Publications
Publication details [#766]
Publication type
Article in journal
Publication language
English
Keywords
Abstract
Bipin Indurkhya is a cognitive scientist and a philosopher. He studied
Electronics Engineering in India and the Netherlands before getting his Ph.D.
in Computer and Information Science from University of Massachusetts at
Amherst, USA. He has been trained under a number of very bright and
knowledgeable scholars from different fields. Besides his basic training as an
electronics engineer and a computer scientist, he studied formal semantics and
computational linguistics from Jan Landsbergen and Remko Scha at the Philips
Research Labs in Eindhoven. During his Ph.D course, he studied brain theory
and cybernetics with Michael Arbib and Nico Spinelli, formal semantics and
linguistics with Barbara Partee, category theory and topos theory from Ernie
Manes, and philosophy of language with Ed Gettier. All these experiences have
resulted in a deeply interdisciplinary research work. After that he taught and
carried out research in the USA, Asia and Europe.
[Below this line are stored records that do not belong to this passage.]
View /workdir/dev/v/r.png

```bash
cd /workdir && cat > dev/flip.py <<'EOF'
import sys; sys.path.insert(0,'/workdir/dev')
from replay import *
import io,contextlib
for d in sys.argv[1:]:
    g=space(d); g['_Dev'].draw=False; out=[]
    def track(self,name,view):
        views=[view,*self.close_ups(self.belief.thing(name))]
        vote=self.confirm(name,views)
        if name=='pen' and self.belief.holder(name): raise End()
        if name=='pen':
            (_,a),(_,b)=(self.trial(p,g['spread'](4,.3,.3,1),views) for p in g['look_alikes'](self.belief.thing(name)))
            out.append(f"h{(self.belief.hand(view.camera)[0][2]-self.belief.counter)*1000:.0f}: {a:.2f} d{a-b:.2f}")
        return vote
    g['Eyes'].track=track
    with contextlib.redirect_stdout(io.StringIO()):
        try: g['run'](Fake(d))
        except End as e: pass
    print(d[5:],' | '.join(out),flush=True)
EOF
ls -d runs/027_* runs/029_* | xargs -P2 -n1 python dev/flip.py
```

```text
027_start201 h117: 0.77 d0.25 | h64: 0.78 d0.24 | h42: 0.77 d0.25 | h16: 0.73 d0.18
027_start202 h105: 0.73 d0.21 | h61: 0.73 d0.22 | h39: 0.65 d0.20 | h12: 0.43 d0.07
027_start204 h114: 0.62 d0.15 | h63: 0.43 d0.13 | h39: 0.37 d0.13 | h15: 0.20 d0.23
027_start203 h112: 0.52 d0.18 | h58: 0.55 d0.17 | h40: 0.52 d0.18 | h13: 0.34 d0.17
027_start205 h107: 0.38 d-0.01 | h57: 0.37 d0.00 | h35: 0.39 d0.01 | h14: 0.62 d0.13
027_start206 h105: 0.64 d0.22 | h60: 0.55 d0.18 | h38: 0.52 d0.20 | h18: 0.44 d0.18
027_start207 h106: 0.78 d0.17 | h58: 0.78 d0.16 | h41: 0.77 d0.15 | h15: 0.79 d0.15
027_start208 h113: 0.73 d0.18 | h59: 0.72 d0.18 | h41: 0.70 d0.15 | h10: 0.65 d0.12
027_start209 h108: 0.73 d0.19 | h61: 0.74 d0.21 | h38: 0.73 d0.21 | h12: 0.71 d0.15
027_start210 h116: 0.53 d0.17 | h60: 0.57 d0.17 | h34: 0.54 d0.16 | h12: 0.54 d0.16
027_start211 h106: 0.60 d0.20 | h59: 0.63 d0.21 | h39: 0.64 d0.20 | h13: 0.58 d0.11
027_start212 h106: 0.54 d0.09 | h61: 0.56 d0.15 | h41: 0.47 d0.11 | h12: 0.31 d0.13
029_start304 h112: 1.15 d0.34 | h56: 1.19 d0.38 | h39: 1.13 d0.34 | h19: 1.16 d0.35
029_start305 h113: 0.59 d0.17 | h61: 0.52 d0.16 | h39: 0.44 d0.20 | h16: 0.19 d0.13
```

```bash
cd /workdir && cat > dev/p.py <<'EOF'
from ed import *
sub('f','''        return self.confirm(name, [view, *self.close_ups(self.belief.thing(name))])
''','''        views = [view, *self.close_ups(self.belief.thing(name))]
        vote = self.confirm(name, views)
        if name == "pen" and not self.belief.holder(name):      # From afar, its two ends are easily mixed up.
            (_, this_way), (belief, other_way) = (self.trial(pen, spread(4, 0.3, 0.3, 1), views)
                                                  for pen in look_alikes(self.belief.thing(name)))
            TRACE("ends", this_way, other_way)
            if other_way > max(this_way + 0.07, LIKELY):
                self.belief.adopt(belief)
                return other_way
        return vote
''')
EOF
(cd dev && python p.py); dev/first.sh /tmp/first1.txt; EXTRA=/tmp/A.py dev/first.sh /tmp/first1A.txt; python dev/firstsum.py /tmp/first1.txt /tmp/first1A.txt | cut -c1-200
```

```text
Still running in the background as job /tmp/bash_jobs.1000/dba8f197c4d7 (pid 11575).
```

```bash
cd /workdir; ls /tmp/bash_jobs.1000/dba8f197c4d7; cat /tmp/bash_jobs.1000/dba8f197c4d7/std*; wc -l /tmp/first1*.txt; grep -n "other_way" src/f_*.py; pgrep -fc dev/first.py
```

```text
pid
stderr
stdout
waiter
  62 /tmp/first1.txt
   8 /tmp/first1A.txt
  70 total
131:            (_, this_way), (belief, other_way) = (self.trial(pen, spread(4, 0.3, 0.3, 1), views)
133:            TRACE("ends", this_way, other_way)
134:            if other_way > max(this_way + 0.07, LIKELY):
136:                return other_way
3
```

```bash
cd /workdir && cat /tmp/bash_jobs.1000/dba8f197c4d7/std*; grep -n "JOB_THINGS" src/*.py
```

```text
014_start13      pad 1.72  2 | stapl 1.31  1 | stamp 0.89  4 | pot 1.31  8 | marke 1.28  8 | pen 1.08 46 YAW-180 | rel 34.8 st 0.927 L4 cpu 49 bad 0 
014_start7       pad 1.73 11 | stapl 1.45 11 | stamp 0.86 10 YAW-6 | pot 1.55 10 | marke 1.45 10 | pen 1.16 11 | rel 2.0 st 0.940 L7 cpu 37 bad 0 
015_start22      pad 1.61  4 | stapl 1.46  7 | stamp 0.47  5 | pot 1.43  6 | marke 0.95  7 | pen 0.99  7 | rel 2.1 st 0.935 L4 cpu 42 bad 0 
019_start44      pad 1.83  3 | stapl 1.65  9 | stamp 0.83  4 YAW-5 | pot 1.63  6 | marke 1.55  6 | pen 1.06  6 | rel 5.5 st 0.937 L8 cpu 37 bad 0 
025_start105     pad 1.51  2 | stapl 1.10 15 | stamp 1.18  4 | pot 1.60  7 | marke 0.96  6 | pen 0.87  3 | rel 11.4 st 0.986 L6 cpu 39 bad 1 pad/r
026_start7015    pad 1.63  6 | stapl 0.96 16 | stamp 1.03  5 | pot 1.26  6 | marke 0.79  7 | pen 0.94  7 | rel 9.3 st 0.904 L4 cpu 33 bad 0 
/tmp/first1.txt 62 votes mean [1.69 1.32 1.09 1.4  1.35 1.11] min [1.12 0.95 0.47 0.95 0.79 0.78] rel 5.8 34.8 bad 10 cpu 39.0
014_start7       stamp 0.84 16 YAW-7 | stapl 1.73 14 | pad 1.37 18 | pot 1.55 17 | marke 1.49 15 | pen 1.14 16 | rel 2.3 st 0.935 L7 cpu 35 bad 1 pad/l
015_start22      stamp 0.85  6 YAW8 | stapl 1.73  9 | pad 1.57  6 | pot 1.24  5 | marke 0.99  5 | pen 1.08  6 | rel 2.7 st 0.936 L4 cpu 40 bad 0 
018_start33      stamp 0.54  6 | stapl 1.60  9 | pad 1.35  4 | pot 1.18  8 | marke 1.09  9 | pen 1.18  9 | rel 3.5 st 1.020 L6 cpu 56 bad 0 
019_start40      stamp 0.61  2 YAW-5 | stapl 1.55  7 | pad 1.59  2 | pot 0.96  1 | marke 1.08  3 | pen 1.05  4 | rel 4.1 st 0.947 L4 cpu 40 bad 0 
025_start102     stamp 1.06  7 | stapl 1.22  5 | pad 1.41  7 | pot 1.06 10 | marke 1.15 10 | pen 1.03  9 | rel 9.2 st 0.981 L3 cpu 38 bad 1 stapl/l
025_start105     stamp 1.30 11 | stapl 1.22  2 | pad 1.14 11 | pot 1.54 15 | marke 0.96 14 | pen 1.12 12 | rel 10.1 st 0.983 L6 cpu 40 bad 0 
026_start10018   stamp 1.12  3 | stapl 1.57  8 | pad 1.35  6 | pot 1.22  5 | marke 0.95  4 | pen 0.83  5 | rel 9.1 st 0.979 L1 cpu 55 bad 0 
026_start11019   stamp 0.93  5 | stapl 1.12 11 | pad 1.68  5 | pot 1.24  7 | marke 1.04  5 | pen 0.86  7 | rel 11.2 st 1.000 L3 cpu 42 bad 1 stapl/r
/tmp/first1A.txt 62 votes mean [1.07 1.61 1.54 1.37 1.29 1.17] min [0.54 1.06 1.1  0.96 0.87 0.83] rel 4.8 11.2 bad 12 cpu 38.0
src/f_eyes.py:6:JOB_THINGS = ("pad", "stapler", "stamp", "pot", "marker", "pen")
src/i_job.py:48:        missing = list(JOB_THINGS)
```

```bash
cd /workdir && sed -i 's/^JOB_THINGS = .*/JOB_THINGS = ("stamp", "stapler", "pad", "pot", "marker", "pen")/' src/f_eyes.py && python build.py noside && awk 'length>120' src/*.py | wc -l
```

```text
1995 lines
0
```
His main research interests
are creative metaphors and analogies, and their formal and computational
modeling. Indurkhya’s best known book, Metaphor and Cognition: An
Interactionist Approach (1992), sets out an original and comprehensive theory
of metaphor in which the interaction between the cognitive agent and his
physical and cultural environment stands as a key explanatory principle for a
set of issues related to cognition, such as categorization, inductive inference,
change of theoretical paradigm, analogical reasoning, creativity etc. The
various aspects described within this theoretical framework are discussed,
deepened and declined with regard to specific issues in a long series of articles.
Currently he has been facing the issue of perceptual similarity related to
imagery, setting out an account of the mechanisms involved in visual metaphor reading. Creativity is also being addressed in his recent work, which has
resulted in some original theoretical proposal.